As far as I understand you, you have some kind of positivist skepticism about non-operationalizable notions, and so you want to come up with some kind of stand-in for identity which can play largely the same role in philosophical/scientific discourse as the ordinary, non-operationalizable notion of identity. That's a coherent project, but it rests on assumptions that anyone who's interested in P-zombies is likely to reject.

> Here's one way of drawing this out. Suppose that X linearly increases from 2 to 5 over a period of 3 seconds. Do we really want to say that there was no change in the value of X between t=0 and t=1, no change between t=1 and t=2, no change between t=2 and t=3, and yet a change between t=0 and t=3? (?!)

Yeah, I get that, but what I meant in my previous comment is that you either limit the domain of t to 0-3 (and X to 2-5) and there is indeed no way to tell the change between t=2 and t=3, or you don't limit yourself to that test and can distinguish the intermedate values by means of the trick I described before. In other words, either you have transitive identity or you have all the reasons to treat non-transitive cases as one (if the identity test is like the one I described in my previous comment).

> positivist skepticism about non-operationalizable notions

I think it's too late in the night for me to understand this, I'll need to come back to it in the morning. Could you ELI5 to me the meaning of "non-operationalizable" in this context?

Again, thanks for making me think and showing me the limits of my understanding.

>Again, thanks for making me think and showing me the limits of my understanding.

Yes this was a fun discussion, thanks.

Your objection stands if you have (and know you have) at least one instance of every value for the quantity. So suppose that we are given a countably infinite set of variables and told that each integer is denoted by at least one of these variables, and then further given a function over pairs of variables f(x,y), such that f(x,y) = 1 if x and y differ by less than 3 and = 0 otherwise. Then, yes, we can figure out which variables are exactly identical to which others.

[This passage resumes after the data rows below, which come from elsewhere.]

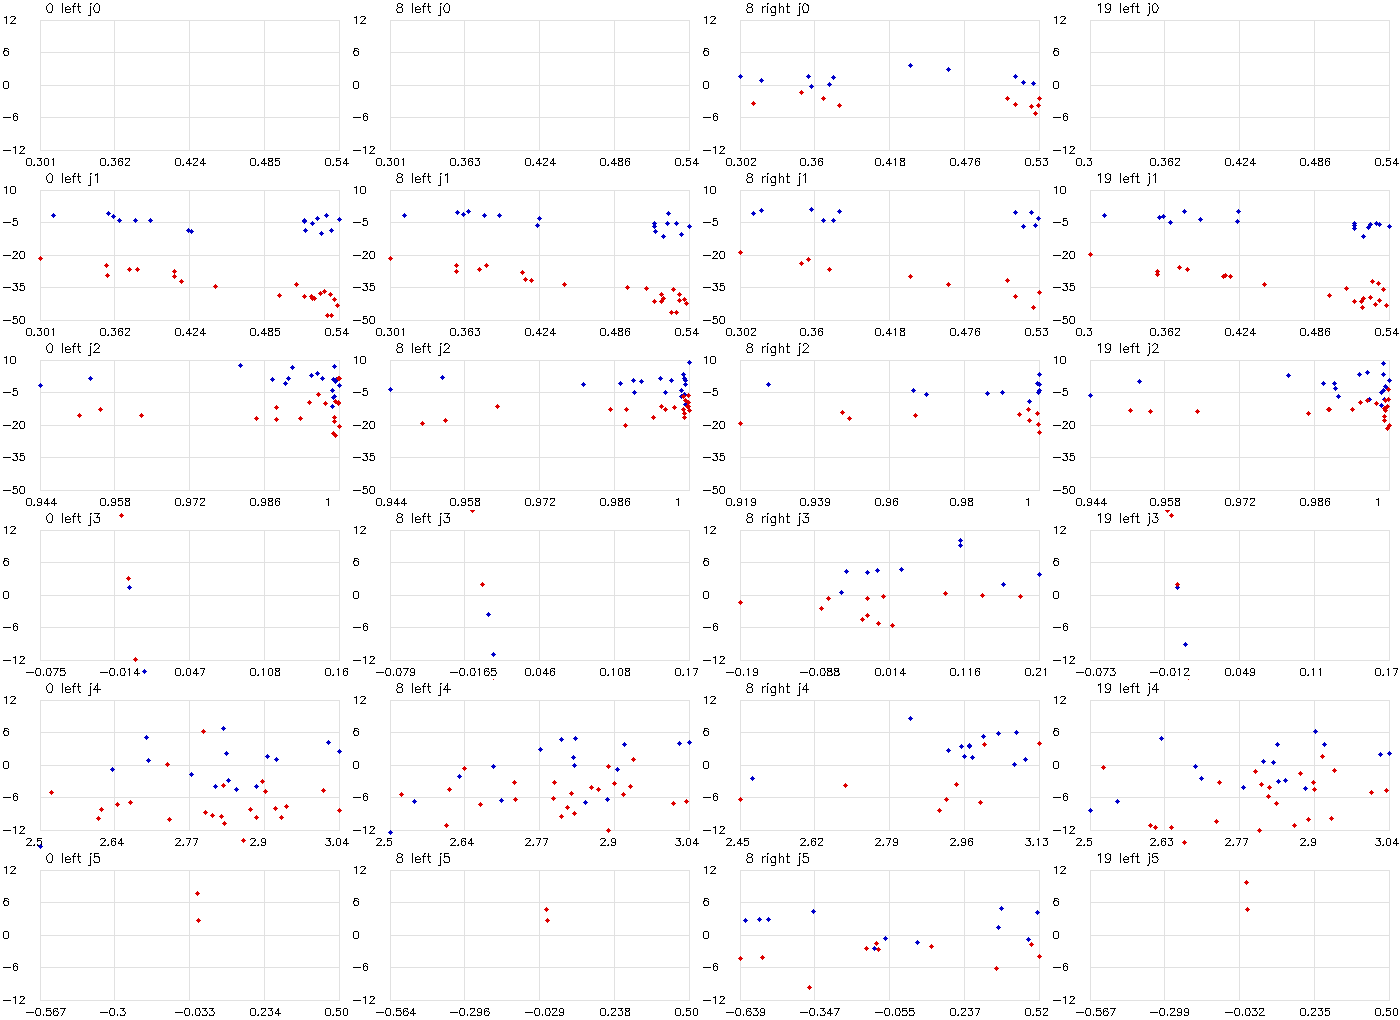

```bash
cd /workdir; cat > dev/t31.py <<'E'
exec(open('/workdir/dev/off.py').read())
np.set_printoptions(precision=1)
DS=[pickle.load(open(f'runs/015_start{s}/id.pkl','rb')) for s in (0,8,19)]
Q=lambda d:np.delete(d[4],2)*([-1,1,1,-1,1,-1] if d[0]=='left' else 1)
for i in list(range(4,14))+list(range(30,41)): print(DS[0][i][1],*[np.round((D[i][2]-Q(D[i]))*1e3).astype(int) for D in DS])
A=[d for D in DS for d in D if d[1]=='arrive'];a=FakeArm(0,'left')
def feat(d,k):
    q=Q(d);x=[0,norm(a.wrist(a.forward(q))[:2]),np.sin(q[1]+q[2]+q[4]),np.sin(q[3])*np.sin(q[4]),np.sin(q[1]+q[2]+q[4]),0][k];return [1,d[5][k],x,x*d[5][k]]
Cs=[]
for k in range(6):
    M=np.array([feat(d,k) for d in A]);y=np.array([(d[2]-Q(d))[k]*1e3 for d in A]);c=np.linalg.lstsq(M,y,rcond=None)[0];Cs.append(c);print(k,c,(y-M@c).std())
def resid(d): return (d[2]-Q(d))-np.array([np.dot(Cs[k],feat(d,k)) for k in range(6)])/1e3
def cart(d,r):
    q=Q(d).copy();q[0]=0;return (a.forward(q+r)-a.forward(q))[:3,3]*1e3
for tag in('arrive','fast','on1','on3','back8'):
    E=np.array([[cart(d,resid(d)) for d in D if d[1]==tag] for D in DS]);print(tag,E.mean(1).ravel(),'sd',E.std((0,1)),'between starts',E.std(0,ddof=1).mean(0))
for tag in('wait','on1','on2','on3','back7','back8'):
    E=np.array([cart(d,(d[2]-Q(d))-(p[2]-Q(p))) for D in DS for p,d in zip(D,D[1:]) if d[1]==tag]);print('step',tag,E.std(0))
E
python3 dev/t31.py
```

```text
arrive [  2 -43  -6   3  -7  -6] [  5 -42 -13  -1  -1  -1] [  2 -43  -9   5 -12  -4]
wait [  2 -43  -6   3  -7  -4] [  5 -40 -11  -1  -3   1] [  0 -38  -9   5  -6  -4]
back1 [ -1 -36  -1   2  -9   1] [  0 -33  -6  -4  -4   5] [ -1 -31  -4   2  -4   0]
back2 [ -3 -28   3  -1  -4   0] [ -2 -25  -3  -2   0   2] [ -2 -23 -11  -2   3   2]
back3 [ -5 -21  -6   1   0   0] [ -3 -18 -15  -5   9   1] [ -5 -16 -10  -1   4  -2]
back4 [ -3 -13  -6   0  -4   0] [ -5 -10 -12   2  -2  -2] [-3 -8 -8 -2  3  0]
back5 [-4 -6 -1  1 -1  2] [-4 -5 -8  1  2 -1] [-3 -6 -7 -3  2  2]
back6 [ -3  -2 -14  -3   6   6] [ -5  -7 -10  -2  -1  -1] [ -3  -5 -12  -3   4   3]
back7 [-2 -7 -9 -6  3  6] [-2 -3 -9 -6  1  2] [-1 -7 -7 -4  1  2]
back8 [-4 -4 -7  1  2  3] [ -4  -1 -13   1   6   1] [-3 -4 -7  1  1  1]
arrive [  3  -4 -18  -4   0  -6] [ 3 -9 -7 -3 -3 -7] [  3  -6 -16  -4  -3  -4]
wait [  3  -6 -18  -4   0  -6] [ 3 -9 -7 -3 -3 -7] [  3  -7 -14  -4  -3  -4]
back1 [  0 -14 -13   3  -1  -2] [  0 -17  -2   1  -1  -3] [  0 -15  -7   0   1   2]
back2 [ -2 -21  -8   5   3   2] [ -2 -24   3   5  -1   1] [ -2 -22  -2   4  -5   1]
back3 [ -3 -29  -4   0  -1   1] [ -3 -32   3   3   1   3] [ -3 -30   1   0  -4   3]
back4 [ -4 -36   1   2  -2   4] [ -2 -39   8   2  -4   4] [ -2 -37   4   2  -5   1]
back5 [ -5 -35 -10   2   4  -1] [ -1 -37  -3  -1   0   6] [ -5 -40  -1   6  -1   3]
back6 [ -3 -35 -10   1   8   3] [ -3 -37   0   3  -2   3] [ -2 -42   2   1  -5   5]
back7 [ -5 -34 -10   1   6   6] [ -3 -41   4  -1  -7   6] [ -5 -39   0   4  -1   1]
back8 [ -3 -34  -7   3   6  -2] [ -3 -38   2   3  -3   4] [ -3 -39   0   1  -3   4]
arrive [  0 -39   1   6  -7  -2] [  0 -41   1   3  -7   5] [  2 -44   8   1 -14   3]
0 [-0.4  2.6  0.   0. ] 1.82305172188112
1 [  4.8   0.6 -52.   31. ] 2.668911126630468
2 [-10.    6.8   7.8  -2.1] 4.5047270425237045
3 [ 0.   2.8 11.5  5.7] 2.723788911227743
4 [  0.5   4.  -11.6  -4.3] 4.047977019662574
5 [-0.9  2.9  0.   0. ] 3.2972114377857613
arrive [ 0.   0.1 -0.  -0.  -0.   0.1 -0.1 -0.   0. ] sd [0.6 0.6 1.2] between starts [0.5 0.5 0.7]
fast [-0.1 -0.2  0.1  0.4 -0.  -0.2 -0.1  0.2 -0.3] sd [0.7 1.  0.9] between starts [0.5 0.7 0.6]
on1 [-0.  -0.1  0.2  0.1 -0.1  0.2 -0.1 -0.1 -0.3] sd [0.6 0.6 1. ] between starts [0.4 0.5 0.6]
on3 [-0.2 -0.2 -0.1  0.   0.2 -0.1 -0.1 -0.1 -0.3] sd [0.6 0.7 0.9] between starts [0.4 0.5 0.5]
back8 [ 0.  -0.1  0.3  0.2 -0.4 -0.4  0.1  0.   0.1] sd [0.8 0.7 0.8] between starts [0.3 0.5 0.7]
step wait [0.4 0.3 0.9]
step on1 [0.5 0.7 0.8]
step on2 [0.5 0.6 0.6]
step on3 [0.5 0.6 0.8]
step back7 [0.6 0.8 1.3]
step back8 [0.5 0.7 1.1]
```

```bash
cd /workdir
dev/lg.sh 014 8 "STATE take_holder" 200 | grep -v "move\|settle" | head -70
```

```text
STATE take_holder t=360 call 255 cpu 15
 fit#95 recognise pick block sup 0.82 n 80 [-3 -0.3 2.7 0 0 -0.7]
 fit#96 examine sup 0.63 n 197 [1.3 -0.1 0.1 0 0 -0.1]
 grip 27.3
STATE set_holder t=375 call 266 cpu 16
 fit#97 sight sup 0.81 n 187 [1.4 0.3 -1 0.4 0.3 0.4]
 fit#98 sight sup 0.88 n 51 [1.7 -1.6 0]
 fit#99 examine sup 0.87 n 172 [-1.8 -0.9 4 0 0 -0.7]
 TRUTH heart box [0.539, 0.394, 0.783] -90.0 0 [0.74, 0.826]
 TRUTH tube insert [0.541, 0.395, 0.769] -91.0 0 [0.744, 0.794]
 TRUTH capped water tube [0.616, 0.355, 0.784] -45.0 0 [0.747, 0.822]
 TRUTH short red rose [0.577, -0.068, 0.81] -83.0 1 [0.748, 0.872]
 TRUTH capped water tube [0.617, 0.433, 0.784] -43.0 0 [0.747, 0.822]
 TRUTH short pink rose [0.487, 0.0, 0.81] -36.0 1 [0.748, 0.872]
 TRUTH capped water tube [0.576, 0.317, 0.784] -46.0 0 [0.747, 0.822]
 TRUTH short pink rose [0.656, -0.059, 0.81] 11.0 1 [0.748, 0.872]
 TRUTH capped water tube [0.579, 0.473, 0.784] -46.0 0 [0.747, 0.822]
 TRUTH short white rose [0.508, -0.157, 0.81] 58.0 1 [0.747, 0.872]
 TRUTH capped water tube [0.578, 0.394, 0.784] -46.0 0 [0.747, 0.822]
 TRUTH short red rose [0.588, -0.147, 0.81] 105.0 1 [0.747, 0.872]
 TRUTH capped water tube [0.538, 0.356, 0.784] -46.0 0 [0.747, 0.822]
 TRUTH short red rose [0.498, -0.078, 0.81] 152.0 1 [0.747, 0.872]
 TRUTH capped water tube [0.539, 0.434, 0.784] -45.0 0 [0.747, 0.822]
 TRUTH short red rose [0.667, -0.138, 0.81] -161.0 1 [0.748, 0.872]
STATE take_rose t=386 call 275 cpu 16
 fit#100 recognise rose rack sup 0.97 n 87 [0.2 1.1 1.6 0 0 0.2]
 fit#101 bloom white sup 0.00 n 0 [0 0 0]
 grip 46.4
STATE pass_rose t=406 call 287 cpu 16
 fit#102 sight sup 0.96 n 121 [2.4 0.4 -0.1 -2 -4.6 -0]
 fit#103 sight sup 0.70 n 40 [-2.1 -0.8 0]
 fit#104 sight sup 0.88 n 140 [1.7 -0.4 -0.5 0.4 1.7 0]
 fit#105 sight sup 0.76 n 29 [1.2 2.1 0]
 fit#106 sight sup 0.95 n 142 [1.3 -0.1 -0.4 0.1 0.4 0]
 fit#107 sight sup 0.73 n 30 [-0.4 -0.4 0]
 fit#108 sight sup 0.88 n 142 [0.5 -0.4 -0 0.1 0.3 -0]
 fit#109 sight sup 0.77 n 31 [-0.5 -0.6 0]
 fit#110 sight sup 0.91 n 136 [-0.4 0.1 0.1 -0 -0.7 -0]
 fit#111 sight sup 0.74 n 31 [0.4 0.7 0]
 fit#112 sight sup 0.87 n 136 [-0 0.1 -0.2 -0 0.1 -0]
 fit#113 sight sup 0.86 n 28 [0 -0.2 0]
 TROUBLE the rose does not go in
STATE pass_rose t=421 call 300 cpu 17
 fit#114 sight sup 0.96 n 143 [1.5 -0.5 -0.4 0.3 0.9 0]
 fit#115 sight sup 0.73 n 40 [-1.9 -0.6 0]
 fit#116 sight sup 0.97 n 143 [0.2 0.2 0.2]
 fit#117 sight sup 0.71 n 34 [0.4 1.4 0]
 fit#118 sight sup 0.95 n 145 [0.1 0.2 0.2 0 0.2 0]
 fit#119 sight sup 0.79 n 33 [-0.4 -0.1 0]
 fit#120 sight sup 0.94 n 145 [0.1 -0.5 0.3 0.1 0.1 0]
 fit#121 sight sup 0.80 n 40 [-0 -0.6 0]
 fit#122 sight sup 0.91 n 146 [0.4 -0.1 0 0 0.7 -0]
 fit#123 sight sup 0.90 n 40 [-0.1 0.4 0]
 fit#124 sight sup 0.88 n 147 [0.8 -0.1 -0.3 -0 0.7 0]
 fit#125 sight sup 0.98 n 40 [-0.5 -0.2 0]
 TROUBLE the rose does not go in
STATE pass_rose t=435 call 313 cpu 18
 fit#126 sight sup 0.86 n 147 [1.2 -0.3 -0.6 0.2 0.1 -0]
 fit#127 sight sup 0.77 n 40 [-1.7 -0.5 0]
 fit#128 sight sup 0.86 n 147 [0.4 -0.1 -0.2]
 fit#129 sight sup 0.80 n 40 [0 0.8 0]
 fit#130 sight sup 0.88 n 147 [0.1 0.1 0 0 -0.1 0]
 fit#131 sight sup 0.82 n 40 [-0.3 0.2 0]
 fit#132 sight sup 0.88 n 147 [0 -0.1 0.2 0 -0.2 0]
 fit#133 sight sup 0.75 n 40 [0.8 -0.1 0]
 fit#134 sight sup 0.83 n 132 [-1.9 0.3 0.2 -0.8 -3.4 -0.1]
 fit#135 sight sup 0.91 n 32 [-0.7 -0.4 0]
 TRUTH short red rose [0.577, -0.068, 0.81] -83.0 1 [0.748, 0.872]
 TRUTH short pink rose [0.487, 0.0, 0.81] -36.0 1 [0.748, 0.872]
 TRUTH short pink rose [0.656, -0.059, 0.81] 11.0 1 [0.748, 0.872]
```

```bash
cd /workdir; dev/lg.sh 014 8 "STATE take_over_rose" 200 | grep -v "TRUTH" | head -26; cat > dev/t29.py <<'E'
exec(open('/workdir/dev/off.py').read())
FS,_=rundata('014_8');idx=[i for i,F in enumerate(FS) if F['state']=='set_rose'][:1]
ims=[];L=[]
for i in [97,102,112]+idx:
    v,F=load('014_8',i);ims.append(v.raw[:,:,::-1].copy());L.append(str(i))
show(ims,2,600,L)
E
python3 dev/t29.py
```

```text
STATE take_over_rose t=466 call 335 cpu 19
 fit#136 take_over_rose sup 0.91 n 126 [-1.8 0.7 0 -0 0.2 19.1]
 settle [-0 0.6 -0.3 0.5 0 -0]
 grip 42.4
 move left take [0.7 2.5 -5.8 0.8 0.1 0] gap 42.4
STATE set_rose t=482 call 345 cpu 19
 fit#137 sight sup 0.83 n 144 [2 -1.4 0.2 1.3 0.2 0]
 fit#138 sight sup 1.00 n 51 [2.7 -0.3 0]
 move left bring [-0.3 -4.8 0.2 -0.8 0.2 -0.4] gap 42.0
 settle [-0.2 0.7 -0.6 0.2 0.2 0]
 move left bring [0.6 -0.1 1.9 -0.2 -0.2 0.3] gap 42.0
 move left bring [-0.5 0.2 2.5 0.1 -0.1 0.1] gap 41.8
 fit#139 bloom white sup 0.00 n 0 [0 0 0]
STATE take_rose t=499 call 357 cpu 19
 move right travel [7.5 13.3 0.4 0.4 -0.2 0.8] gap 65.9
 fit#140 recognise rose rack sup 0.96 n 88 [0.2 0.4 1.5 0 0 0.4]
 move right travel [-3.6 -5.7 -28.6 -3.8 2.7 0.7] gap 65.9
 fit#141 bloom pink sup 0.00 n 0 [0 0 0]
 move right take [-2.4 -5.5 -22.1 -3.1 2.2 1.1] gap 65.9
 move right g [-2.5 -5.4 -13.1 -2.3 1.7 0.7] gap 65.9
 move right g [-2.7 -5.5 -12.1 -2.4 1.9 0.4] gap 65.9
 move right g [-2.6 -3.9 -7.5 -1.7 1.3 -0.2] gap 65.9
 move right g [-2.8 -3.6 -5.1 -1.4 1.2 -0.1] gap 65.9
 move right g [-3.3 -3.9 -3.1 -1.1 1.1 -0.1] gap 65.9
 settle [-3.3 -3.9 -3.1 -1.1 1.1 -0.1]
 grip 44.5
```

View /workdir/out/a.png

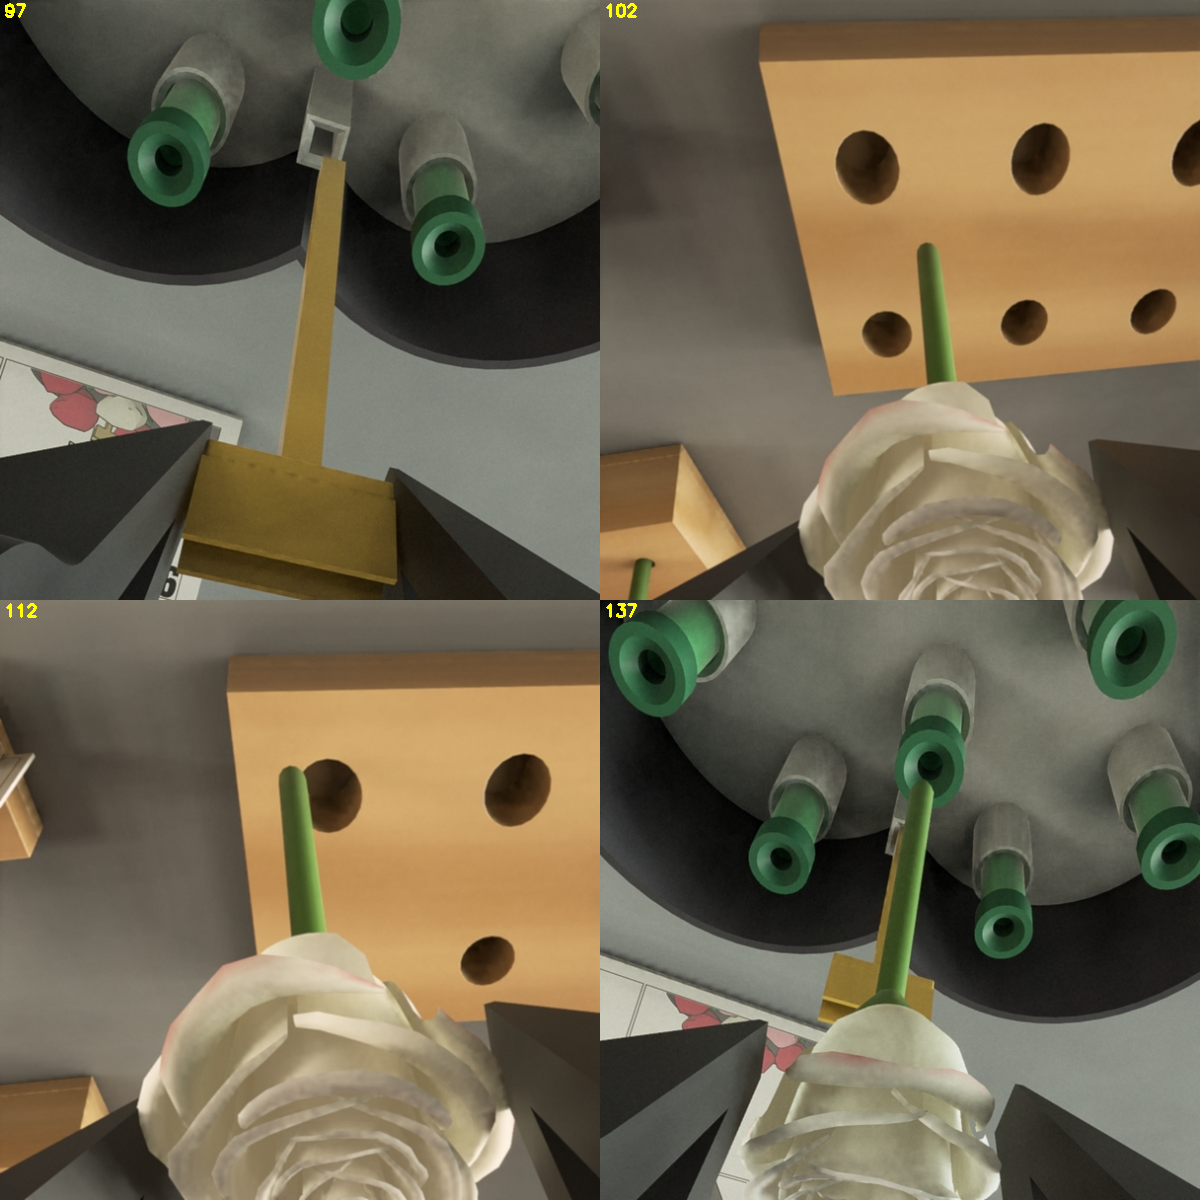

However, I would regard this as irrelevant scenario in the sense that we could never know, via observation, that we had obtained such a set of variables (even if we allow the possibility of making a countably infinite number of observations). Suppose that we make an infinite series of observations and end up with at least one variable denoting each member of the following set (with the ellipses counting up/down to +/-infinity):

    ...,0,2,3,4,5,6,7,9,...

In other words, we have variables with every integer value except 1 and 8. Then for any variable x with the value 4 and variable y with the value 5, f(x,z) = f(y,z) for all variables z. In other words, there'll be no way to distinguish 4-valued variables from 5-valued variables. It's only in the case where some oracle tells us that we have a variable for every integer value that we can figure out which variables have exactly the same values as which others.